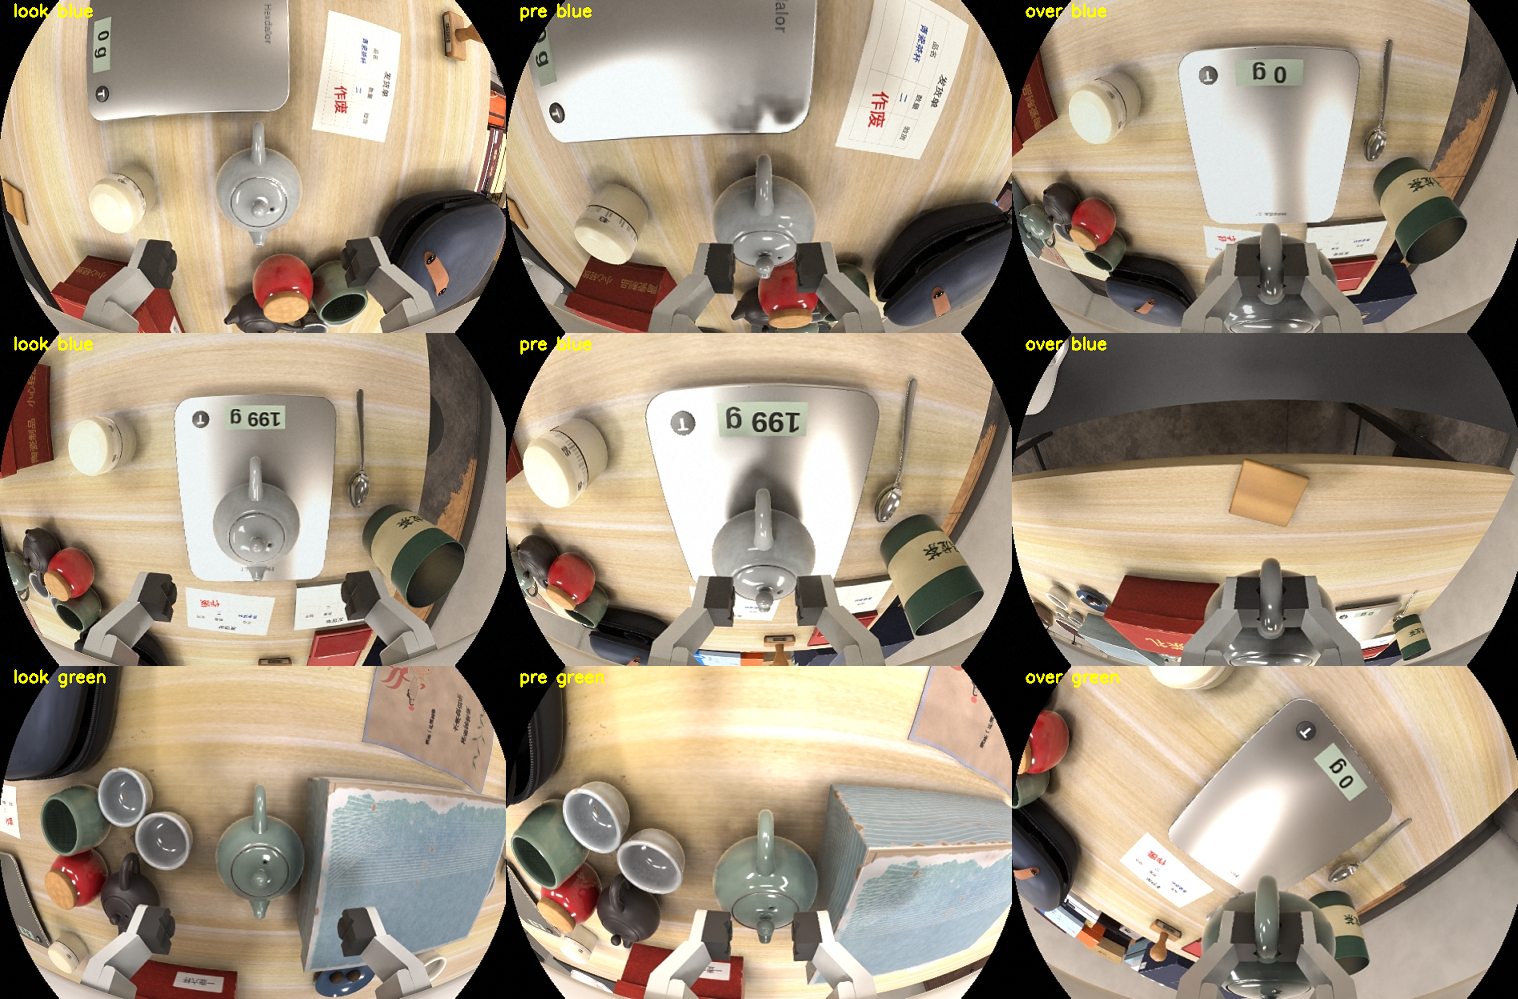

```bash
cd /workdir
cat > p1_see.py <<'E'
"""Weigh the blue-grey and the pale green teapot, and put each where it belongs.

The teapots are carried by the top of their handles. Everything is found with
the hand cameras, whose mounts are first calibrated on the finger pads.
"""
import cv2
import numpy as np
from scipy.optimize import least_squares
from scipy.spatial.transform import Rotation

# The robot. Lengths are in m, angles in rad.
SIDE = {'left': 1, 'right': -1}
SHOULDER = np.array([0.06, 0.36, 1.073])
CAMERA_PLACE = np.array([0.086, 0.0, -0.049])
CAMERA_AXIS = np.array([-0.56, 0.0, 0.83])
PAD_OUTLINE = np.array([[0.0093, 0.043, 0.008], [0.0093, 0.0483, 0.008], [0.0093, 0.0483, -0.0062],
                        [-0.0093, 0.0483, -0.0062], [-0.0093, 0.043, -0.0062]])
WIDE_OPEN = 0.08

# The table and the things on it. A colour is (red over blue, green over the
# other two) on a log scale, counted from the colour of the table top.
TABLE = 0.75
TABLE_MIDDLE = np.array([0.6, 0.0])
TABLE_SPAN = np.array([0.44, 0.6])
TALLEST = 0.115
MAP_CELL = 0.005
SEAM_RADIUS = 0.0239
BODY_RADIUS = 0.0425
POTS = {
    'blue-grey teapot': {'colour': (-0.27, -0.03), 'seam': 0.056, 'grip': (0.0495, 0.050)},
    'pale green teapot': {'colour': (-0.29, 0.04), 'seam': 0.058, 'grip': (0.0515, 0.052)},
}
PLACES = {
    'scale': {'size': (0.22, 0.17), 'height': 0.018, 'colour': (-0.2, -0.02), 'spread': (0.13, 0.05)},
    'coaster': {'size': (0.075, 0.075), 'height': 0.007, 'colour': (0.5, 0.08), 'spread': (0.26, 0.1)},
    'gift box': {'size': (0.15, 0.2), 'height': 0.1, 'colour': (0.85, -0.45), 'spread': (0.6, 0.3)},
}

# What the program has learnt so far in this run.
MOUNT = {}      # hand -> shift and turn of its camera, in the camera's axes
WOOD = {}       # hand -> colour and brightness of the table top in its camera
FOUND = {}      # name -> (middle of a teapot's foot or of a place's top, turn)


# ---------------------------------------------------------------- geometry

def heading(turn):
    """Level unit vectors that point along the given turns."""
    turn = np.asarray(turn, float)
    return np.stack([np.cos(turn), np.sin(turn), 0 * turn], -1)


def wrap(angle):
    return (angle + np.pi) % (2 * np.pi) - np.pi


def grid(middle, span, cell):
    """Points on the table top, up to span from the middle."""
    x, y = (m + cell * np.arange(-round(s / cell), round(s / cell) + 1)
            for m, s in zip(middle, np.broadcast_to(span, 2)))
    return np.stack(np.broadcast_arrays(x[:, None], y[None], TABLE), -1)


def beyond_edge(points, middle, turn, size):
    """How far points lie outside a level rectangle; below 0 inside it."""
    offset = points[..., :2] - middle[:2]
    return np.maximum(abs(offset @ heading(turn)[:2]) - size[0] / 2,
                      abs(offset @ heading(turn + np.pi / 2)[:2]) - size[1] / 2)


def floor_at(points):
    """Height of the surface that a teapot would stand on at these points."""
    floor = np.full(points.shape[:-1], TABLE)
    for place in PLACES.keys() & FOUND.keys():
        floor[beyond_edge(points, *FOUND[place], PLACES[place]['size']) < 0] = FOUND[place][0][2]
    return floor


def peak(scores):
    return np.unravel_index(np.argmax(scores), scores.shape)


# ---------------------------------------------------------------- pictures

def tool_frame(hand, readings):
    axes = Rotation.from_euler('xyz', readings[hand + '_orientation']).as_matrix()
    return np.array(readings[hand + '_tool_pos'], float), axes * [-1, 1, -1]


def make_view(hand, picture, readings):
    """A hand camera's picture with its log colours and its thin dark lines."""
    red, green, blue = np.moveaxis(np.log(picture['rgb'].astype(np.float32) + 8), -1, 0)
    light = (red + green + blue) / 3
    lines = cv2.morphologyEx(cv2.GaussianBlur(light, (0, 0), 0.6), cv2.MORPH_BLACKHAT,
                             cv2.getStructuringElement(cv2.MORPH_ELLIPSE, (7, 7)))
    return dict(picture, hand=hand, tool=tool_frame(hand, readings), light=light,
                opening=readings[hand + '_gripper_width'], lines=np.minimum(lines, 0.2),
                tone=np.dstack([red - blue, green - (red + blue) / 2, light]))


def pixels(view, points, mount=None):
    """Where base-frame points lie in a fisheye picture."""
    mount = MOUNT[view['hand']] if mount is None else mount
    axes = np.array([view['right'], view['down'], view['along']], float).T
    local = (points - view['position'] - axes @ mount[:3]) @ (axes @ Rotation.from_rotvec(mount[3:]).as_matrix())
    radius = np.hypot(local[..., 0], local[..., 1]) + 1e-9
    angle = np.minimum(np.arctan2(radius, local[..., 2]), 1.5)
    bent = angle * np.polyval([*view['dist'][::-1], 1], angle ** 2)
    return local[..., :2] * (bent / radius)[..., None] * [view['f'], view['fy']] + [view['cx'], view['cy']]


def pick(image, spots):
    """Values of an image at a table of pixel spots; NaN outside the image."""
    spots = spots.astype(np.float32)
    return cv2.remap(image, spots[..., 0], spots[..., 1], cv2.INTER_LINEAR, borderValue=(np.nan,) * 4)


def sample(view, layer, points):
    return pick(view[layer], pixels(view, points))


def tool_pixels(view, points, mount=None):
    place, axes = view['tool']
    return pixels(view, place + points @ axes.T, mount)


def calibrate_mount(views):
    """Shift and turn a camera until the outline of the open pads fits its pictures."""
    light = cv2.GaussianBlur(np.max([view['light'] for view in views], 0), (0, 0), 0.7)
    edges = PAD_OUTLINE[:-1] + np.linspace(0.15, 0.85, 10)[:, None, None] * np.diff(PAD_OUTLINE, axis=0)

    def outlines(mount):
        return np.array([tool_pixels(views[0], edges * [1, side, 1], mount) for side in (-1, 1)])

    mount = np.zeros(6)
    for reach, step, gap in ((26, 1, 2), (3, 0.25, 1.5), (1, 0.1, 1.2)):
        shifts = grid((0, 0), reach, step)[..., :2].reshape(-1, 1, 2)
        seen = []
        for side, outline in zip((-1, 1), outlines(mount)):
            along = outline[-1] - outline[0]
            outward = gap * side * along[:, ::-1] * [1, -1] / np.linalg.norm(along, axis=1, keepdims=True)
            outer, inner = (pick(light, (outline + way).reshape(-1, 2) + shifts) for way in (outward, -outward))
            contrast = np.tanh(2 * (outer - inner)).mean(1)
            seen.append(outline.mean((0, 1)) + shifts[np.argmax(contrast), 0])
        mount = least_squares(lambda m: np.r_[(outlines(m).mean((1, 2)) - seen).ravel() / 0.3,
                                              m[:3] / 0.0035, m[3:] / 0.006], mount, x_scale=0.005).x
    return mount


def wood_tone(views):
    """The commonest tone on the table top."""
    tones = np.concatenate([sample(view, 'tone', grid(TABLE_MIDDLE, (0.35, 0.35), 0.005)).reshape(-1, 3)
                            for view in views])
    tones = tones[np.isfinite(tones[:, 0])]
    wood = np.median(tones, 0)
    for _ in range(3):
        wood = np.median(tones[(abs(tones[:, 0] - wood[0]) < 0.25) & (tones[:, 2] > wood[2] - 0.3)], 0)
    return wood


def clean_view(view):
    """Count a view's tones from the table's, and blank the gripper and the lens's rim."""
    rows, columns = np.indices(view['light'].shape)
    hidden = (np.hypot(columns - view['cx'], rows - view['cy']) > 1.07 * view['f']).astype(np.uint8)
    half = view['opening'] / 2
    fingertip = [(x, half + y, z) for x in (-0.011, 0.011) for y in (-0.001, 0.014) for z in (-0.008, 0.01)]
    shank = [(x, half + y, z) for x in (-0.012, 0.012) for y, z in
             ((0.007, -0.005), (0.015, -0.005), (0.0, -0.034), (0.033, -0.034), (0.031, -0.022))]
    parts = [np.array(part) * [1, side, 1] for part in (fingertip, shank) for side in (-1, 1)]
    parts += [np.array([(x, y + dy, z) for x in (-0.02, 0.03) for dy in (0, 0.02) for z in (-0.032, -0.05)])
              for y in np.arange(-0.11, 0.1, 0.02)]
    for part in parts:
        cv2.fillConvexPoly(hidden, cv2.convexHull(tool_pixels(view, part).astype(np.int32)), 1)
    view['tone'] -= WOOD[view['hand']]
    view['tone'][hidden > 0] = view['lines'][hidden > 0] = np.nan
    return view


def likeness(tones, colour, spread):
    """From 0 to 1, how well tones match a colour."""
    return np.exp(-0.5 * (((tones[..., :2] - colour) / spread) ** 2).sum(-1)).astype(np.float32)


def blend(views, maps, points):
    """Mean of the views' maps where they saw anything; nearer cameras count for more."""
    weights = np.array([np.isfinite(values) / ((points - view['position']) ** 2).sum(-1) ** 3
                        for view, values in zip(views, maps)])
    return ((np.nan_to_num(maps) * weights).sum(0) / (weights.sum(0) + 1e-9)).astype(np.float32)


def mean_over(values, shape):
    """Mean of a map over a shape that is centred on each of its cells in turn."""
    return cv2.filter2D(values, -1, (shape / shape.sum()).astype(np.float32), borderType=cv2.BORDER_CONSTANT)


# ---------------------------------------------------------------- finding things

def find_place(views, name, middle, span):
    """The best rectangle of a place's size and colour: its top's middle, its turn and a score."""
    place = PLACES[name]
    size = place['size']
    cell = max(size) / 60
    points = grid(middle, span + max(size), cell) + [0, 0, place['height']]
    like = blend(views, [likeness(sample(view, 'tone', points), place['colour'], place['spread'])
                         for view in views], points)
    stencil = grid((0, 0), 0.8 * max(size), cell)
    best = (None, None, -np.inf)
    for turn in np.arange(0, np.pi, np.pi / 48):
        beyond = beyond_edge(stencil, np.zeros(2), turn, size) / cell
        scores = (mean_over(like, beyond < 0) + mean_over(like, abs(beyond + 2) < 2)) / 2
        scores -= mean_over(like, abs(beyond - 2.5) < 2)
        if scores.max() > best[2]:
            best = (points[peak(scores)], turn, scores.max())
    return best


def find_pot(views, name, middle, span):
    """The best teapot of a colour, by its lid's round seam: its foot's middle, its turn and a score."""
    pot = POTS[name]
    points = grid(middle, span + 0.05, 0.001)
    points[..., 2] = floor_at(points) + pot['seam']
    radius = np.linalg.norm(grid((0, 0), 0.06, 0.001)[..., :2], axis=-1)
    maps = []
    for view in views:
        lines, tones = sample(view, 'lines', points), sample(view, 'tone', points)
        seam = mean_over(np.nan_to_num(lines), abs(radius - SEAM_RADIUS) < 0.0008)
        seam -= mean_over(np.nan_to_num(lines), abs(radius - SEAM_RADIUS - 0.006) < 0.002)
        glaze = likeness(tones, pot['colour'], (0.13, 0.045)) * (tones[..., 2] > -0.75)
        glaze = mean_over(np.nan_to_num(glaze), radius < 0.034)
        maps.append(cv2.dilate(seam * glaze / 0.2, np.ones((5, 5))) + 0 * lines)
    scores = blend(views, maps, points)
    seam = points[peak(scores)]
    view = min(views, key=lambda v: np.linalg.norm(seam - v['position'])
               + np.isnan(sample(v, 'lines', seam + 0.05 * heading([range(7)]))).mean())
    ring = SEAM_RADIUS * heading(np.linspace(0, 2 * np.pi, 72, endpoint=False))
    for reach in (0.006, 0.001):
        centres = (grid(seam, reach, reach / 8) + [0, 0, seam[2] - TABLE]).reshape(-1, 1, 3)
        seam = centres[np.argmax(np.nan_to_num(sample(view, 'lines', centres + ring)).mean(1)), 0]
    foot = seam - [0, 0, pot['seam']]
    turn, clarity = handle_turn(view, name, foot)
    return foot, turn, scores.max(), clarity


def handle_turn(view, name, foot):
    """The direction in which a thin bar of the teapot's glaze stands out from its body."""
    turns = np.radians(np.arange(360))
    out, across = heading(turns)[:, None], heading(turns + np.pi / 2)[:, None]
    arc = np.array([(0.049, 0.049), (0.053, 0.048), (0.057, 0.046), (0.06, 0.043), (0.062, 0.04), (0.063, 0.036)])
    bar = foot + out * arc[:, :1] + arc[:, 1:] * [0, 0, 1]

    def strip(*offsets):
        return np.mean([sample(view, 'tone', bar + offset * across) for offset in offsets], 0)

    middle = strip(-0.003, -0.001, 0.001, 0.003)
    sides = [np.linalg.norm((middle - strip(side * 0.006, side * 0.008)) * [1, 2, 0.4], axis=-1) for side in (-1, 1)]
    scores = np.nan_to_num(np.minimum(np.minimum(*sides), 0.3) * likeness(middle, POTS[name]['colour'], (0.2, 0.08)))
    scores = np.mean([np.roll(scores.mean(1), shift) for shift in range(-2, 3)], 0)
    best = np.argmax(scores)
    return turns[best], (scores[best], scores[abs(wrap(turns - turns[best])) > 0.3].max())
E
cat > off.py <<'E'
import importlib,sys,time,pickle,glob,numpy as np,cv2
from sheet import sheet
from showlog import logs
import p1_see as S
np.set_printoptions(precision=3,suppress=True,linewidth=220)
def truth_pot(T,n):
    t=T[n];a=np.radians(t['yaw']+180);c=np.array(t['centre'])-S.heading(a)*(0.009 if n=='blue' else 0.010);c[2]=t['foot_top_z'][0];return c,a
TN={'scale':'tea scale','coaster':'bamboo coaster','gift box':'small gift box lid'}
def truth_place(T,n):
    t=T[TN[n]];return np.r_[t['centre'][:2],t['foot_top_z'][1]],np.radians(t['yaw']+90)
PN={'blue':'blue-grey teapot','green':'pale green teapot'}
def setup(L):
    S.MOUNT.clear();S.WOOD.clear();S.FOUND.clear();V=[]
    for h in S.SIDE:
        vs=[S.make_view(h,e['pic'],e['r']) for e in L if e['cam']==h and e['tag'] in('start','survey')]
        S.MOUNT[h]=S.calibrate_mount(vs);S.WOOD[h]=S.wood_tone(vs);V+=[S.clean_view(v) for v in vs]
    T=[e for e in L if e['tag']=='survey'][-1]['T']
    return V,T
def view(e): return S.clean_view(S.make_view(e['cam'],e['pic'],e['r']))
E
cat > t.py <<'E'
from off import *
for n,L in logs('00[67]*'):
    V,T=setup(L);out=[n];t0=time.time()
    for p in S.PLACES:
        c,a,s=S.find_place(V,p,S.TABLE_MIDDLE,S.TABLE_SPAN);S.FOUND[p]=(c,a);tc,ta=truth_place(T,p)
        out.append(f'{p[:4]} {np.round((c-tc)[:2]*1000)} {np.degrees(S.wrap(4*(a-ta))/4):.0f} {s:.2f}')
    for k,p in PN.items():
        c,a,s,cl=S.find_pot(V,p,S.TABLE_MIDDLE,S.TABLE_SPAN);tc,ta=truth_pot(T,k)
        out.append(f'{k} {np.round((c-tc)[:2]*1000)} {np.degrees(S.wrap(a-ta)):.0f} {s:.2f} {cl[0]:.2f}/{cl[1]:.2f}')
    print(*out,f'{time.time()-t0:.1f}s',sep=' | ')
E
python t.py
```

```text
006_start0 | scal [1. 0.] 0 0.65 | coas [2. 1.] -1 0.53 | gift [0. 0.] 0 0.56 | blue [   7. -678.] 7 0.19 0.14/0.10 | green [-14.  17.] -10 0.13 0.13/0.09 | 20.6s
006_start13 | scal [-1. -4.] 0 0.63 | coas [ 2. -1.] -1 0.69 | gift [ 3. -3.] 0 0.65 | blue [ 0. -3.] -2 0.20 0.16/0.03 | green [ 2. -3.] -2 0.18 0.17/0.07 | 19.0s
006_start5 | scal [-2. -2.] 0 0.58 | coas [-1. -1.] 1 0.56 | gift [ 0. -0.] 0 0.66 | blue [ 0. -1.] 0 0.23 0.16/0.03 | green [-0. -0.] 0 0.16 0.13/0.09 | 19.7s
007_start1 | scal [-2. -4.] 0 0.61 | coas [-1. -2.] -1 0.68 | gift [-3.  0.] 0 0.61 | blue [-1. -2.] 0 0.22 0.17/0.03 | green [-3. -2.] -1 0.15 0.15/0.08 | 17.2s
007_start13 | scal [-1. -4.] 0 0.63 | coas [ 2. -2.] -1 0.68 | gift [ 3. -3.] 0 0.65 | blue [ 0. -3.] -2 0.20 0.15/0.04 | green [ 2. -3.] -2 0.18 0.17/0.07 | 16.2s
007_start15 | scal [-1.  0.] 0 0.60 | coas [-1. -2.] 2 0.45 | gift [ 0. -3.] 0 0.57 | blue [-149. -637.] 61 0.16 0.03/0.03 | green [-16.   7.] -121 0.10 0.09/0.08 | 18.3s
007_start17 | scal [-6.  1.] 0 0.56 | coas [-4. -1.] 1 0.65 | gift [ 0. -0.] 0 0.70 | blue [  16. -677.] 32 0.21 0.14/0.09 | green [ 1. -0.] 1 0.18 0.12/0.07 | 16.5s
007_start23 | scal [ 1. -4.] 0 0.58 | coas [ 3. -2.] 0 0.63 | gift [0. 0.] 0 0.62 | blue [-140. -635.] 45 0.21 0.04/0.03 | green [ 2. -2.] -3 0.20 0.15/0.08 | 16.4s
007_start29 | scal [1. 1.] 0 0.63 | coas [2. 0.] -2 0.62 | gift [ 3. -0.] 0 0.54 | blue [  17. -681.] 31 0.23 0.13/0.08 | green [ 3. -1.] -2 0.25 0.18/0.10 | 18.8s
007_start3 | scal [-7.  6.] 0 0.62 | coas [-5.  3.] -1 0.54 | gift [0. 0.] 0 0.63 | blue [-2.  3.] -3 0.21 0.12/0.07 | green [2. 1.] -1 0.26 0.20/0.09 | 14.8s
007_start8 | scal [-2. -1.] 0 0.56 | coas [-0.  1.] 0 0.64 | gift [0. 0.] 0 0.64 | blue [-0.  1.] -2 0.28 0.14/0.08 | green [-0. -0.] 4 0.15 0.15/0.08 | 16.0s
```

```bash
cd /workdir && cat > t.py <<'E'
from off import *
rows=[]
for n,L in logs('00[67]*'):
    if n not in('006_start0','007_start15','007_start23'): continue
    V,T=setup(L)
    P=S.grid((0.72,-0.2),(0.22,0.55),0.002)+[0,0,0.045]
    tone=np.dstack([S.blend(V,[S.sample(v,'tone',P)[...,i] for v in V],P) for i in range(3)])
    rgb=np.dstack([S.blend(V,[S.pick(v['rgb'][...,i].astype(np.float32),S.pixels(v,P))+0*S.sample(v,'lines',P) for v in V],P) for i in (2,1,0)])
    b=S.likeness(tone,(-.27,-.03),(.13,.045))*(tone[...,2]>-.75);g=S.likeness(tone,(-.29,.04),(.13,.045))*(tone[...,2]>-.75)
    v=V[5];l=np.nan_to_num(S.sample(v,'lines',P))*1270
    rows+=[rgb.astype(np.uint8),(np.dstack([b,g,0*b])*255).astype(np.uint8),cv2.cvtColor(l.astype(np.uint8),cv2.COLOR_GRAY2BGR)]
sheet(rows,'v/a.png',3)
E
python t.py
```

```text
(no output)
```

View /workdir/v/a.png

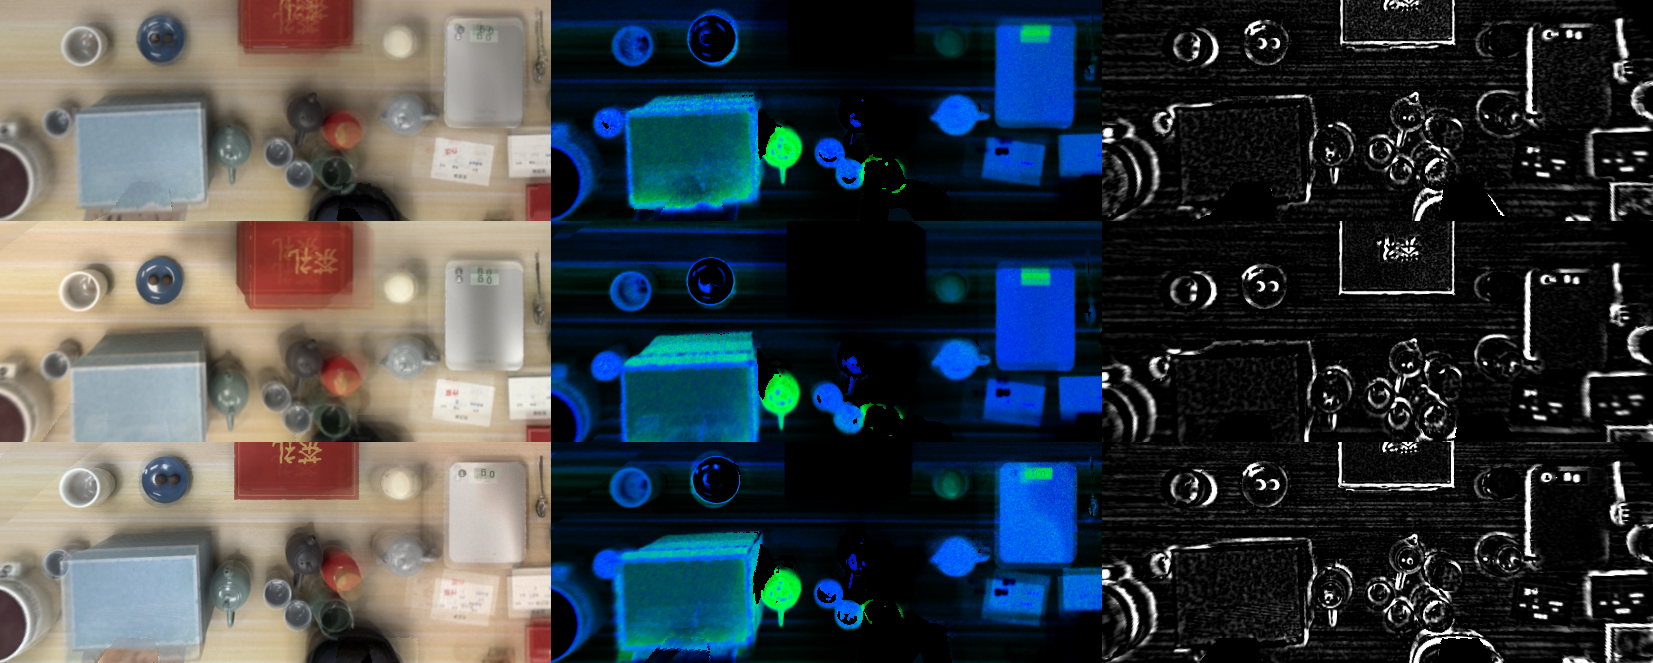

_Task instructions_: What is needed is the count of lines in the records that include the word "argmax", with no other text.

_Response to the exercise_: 4